Он прожил долгую, уготовившую ему «огни и воды, медные трубы и чугунные повороты» («чугунные повороты» — это соколовско-микитовское выражение), жизнь. Ему пришлось пройти окопы, встречаться с петлюровскими головорезами, сидеть в подвале смертников, где пол был скользким от крови, скитаться голодному и босому по Крыму, плавать матросом, жить в портовых ночлежках Гулля... Вероятно, это не так, но мне хочется думать, что именно глаза его, источавшие чистоту души, взгляд «очарованного странника», твердо веровавшего в доброе начало человеческого сердца, отводили опасность и сохранили ему жизнь».

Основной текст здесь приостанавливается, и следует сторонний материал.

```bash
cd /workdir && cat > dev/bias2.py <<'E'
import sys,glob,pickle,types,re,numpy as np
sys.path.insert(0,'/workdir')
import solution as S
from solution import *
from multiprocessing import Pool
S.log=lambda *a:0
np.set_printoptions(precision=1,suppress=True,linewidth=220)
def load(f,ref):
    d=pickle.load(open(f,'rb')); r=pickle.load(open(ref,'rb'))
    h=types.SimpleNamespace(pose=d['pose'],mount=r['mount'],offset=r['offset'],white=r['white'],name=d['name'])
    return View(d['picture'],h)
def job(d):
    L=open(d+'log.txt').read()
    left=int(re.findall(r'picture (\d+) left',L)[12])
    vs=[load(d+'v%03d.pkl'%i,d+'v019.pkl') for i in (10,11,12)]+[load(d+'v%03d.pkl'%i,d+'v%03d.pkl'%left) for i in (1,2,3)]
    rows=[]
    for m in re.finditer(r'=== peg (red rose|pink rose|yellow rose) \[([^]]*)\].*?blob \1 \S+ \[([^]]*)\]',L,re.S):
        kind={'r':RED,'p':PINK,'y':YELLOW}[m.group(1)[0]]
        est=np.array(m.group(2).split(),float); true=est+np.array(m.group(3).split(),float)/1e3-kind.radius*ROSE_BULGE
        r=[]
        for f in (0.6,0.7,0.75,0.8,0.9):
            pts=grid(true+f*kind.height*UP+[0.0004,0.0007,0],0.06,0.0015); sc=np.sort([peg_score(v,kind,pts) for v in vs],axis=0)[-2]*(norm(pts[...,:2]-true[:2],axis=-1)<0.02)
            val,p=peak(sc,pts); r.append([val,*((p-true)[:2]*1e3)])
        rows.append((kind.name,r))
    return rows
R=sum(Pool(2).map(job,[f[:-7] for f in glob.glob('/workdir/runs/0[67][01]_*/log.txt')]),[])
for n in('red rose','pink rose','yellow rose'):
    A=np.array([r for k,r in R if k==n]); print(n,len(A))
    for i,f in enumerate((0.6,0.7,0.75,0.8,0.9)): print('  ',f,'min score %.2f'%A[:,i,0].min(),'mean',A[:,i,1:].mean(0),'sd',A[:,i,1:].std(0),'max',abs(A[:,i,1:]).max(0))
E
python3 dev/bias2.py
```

Это важно знать, если думать об истоках печали Ивана Сергеевича, о его «нерадостной судьбе». Но не только это. За ответом лучше обратиться к самому Ивану Сергеевичу, к написанному им... Да и есть ли ответ? Печали преходящи, необманно служение делу жизни; кто лучше служит ему, тот и живет в ладу с самим собой и с людьми. Образ «мастера золотые руки» — центральный, заглавный во всем литературном наследии И. С. Соколова-Микитова, начиная с кузнеца Максима в раннем цикле «Былицы» и дальше. В документально-героической эпопее начала тридцатых годов «Спасание корабля» в поле зрения писателя постоянно находится начальник Эпрона Фотий Крылов: участника экспедиции по спасению ледокола «Малыгин» Соколова-Микитова восхищают преданность делу, воля, сметка, безжалостность к себе — и простота, открытость бывшего балтийского матроса Фотия Крылова (Иван Сергеевич тоже был балтийским матросом). Вот как он написал о начальнике Эпрона: «Есть в Крылове что-то ребячье, задорное. Такие живые лица видел я у деревенских самых пытливых и умных мальчишек. Я так и вижу: деревня, вечер, деревенская улица, по широкой пыльной дороге гонят бойкие ребята в ночное. А впереди всех на саврасой маленькой кобыленке, расставив широко голые пятки, скачет-трясется самый маленький, из всей деревни самый бедовый — Хотей...»
Так всегда у Соколова-Микитова: куда бы ни заносила его судьба, то есть целенаправленная воля искателя сокровищ человеческих душ, одной ногою он остается в родной деревне, на той самой почве, из которой произрастает русский народный характер, лучшее, доброе в нем (но и плевелы тоже; любя деревню, Соколов-Микитов никогда ее не приукрашивал).
В конце жизни, обращаясь памятью к людям, отмеченным высшей в понимании писателя добродетелью — верностью долгу, И. С. Соколов-Микитов написал очерк об И. А. Бунине. Я приведу заключительные строки очерка, важные для понимания жизненной и писательской позиции самого Соколова-Микитова: «Бунин прожил долгую, толстовскую, редкую у писателей жизнь. В записках своих, жена Бунина вспоминает, что умирал он, терпеливо перенося страдания, выполнив до конца долг, подобно моряку Бернару, о котором писал Мопассан. И до последней минуты вспоминал Россию».